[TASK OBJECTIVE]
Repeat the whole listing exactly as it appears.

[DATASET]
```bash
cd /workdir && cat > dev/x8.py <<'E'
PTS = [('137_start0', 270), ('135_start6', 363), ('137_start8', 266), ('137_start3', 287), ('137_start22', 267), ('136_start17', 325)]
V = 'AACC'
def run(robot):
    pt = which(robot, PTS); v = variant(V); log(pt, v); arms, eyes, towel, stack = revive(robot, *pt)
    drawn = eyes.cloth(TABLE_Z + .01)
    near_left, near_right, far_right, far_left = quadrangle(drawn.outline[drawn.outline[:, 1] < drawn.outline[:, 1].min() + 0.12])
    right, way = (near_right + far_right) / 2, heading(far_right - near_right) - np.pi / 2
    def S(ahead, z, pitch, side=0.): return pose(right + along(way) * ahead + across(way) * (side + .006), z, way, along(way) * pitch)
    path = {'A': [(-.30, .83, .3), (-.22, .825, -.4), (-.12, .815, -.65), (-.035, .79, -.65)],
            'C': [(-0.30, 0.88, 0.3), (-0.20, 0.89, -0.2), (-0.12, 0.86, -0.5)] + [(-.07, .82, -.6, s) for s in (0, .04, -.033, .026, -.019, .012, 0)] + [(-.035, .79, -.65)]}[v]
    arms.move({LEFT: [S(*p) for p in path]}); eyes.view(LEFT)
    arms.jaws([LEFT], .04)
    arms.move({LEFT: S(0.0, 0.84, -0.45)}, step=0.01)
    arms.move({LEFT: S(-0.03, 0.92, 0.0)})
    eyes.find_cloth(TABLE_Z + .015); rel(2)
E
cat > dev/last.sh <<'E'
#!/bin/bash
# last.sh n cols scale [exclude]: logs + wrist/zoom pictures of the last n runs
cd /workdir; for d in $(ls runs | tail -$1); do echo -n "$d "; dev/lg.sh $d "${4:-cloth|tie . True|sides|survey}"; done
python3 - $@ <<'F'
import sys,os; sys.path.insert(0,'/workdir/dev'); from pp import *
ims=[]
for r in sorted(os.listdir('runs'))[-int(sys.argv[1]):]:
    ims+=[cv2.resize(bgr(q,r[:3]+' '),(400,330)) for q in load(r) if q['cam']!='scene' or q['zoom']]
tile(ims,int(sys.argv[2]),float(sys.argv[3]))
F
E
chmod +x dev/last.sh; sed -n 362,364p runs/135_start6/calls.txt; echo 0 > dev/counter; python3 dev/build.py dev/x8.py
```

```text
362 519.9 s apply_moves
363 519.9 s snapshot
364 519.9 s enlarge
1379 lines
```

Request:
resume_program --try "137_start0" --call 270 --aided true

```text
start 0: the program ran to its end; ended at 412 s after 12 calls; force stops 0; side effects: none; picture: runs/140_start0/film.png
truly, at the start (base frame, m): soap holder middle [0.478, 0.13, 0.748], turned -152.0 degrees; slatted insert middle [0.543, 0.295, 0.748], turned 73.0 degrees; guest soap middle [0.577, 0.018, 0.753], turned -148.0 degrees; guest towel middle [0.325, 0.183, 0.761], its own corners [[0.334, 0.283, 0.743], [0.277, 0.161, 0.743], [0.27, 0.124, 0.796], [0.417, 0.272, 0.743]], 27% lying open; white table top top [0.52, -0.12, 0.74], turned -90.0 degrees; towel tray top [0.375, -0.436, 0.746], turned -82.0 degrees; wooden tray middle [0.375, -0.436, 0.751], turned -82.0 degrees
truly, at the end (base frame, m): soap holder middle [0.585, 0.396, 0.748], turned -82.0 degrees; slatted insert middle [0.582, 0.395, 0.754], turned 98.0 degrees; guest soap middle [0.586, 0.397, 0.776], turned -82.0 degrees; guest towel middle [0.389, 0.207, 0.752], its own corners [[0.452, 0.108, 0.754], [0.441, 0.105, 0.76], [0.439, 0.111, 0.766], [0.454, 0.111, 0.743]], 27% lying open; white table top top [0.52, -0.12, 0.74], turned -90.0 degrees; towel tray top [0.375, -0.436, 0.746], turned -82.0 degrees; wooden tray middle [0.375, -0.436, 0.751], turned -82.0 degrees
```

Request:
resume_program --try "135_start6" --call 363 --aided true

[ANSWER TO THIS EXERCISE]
```bash
cd /workdir && cat > dev/x8.py <<'E'
PTS = [('137_start0', 270), ('135_start6', 363), ('137_start8', 266), ('137_start3', 287), ('137_start22', 267), ('136_start17', 325)]
V = 'AACC'
def run(robot):
    pt = which(robot, PTS); v = variant(V); log(pt, v); arms, eyes, towel, stack = revive(robot, *pt)
    drawn = eyes.cloth(TABLE_Z + .01)
    near_left, near_right, far_right, far_left = quadrangle(drawn.outline[drawn.outline[:, 1] < drawn.outline[:, 1].min() + 0.12])
    right, way = (near_right + far_right) / 2, heading(far_right - near_right) - np.pi / 2
    def S(ahead, z, pitch, side=0.): return pose(right + along(way) * ahead + across(way) * (side + .006), z, way, along(way) * pitch)
    path = {'A': [(-.30, .83, .3), (-.22, .825, -.4), (-.12, .815, -.65), (-.035, .79, -.65)],
            'C': [(-0.30, 0.88, 0.3), (-0.20, 0.89, -0.2), (-0.12, 0.86, -0.5)] + [(-.07, .82, -.6, s) for s in (0, .04, -.033, .026, -.019, .012, 0)] + [(-.035, .79, -.65)]}[v]
    arms.move({LEFT: [S(*p) for p in path]}); eyes.view(LEFT)
    arms.jaws([LEFT], .04)
    arms.move({LEFT: S(0.0, 0.84, -0.45)}, step=0.01)
    arms.move({LEFT: S(-0.03, 0.92, 0.0)})
    eyes.find_cloth(TABLE_Z + .015); rel(2)
E
cat > dev/last.sh <<'E'
#!/bin/bash
# last.sh n cols scale [exclude]: logs + wrist/zoom pictures of the last n runs
cd /workdir; for d in $(ls runs | tail -$1); do echo -n "$d "; dev/lg.sh $d "${4:-cloth|tie . True|sides|survey}"; done
python3 - $@ <<'F'
import sys,os; sys.path.insert(0,'/workdir/dev'); from pp import *
ims=[]
for r in sorted(os.listdir('runs'))[-int(sys.argv[1]):]:
    ims+=[cv2.resize(bgr(q,r[:3]+' '),(400,330)) for q in load(r) if q['cam']!='scene' or q['zoom']]
tile(ims,int(sys.argv[2]),float(sys.argv[3]))
F
E
chmod +x dev/last.sh; sed -n 362,364p runs/135_start6/calls.txt; echo 0 > dev/counter; python3 dev/build.py dev/x8.py
```

```text
362 519.9 s apply_moves
363 519.9 s snapshot
364 519.9 s enlarge
1379 lines
```

Request:
resume_program --try "137_start0" --call 270 --aided true

```text
start 0: the program ran to its end; ended at 412 s after 12 calls; force stops 0; side effects: none; picture: runs/140_start0/film.png
truly, at the start (base frame, m): soap holder middle [0.478, 0.13, 0.748], turned -152.0 degrees; slatted insert middle [0.543, 0.295, 0.748], turned 73.0 degrees; guest soap middle [0.577, 0.018, 0.753], turned -148.0 degrees; guest towel middle [0.325, 0.183, 0.761], its own corners [[0.334, 0.283, 0.743], [0.277, 0.161, 0.743], [0.27, 0.124, 0.796], [0.417, 0.272, 0.743]], 27% lying open; white table top top [0.52, -0.12, 0.74], turned -90.0 degrees; towel tray top [0.375, -0.436, 0.746], turned -82.0 degrees; wooden tray middle [0.375, -0.436, 0.751], turned -82.0 degrees
truly, at the end (base frame, m): soap holder middle [0.585, 0.396, 0.748], turned -82.0 degrees; slatted insert middle [0.582, 0.395, 0.754], turned 98.0 degrees; guest soap middle [0.586, 0.397, 0.776], turned -82.0 degrees; guest towel middle [0.389, 0.207, 0.752], its own corners [[0.452, 0.108, 0.754], [0.441, 0.105, 0.76], [0.439, 0.111, 0.766], [0.454, 0.111, 0.743]], 27% lying open; white table top top [0.52, -0.12, 0.74], turned -90.0 degrees; towel tray top [0.375, -0.436, 0.746], turned -82.0 degrees; wooden tray middle [0.375, -0.436, 0.751], turned -82.0 degrees
```

Request:
resume_program --try "135_start6" --call 363 --aided true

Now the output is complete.